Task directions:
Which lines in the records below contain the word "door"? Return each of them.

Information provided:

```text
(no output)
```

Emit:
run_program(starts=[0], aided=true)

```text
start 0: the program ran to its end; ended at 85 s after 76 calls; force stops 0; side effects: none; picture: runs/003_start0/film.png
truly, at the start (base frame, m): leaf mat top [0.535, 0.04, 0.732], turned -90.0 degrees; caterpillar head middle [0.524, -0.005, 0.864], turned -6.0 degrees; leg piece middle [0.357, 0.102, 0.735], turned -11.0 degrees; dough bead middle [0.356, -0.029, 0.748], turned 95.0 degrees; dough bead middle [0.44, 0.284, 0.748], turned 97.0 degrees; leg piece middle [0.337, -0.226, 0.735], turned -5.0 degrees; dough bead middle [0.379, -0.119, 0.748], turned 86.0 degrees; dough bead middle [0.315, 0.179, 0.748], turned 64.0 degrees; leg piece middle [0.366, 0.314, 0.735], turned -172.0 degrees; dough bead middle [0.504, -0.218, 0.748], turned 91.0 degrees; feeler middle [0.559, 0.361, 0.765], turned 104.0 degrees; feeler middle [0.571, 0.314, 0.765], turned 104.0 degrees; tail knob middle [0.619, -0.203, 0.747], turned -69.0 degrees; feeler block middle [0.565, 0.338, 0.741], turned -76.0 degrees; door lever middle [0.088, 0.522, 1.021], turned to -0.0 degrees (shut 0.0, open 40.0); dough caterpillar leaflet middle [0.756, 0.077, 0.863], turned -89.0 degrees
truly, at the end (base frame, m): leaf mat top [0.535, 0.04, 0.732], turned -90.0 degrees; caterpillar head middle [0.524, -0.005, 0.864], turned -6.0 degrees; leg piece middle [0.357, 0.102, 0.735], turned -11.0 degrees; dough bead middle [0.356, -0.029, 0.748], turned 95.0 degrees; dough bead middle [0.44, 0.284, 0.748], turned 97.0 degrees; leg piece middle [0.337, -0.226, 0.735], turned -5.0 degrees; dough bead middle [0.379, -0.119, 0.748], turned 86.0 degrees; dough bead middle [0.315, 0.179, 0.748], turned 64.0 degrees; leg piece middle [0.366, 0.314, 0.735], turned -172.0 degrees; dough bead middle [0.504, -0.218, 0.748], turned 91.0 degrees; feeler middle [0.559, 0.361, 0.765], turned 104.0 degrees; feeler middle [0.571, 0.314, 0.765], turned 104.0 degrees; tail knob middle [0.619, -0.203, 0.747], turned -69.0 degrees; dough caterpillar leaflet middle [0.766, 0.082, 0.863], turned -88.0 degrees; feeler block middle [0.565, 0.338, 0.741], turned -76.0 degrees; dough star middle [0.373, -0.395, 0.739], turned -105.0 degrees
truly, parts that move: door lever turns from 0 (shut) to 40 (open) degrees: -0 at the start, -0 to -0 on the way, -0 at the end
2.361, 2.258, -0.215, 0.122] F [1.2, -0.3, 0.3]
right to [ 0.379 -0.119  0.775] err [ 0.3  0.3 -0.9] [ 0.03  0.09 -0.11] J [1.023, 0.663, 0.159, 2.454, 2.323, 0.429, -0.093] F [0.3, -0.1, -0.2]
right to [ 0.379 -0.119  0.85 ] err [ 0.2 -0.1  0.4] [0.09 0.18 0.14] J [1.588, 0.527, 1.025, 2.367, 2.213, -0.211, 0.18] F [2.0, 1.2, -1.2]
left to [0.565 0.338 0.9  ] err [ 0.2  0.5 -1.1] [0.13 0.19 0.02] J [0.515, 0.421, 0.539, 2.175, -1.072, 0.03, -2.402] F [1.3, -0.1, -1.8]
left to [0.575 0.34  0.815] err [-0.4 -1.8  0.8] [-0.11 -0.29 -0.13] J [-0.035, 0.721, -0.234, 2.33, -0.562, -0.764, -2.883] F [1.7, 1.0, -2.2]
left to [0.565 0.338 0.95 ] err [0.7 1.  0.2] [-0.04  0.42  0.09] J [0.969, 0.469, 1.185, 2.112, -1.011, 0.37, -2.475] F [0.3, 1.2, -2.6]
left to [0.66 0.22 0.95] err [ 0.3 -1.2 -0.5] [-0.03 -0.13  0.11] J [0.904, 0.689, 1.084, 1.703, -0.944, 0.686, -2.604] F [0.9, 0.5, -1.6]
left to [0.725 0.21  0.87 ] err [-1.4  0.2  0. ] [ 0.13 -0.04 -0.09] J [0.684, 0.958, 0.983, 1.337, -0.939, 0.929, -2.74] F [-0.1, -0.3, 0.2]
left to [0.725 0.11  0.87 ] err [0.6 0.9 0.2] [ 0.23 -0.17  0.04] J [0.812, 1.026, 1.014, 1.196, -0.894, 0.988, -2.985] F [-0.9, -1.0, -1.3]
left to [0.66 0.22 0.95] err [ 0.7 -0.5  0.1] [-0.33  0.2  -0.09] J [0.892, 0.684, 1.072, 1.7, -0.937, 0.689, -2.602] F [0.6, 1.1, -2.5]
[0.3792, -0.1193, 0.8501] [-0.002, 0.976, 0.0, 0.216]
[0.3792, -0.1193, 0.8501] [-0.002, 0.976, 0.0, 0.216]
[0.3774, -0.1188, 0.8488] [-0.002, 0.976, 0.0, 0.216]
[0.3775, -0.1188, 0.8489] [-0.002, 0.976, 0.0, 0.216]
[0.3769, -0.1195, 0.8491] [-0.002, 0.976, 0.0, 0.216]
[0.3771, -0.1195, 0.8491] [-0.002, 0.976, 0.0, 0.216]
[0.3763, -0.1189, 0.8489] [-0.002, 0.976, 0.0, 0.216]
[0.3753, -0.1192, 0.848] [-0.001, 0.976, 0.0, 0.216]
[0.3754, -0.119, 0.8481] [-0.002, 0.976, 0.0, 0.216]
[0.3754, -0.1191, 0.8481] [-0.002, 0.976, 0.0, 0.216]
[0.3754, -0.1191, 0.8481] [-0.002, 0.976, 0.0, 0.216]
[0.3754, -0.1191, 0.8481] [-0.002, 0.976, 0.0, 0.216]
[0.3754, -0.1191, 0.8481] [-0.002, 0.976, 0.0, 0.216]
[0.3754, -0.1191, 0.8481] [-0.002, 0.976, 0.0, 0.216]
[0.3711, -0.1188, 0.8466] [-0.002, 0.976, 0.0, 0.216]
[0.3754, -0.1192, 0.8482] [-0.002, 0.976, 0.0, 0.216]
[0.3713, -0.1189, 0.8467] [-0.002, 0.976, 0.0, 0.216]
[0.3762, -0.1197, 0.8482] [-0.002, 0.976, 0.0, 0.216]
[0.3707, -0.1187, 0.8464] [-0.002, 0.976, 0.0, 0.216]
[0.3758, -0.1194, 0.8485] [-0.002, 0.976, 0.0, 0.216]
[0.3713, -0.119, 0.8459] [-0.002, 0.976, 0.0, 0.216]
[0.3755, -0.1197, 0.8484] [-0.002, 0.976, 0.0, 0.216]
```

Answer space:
truly, at the start (base frame, m): leaf mat top [0.535, 0.04, 0.732], turned -90.0 degrees; caterpillar head middle [0.524, -0.005, 0.864], turned -6.0 degrees; leg piece middle [0.357, 0.102, 0.735], turned -11.0 degrees; dough bead middle [0.356, -0.029, 0.748], turned 95.0 degrees; dough bead middle [0.44, 0.284, 0.748], turned 97.0 degrees; leg piece middle [0.337, -0.226, 0.735], turned -5.0 degrees; dough bead middle [0.379, -0.119, 0.748], turned 86.0 degrees; dough bead middle [0.315, 0.179, 0.748], turned 64.0 degrees; leg piece middle [0.366, 0.314, 0.735], turned -172.0 degrees; dough bead middle [0.504, -0.218, 0.748], turned 91.0 degrees; feeler middle [0.559, 0.361, 0.765], turned 104.0 degrees; feeler middle [0.571, 0.314, 0.765], turned 104.0 degrees; tail knob middle [0.619, -0.203, 0.747], turned -69.0 degrees; feeler block middle [0.565, 0.338, 0.741], turned -76.0 degrees; door lever middle [0.088, 0.522, 1.021], turned to -0.0 degrees (shut 0.0, open 40.0); dough caterpillar leaflet middle [0.756, 0.077, 0.863], turned -89.0 degrees
truly, parts that move: door lever turns from 0 (shut) to 40 (open) degrees: -0 at the start, -0 to -0 on the way, -0 at the end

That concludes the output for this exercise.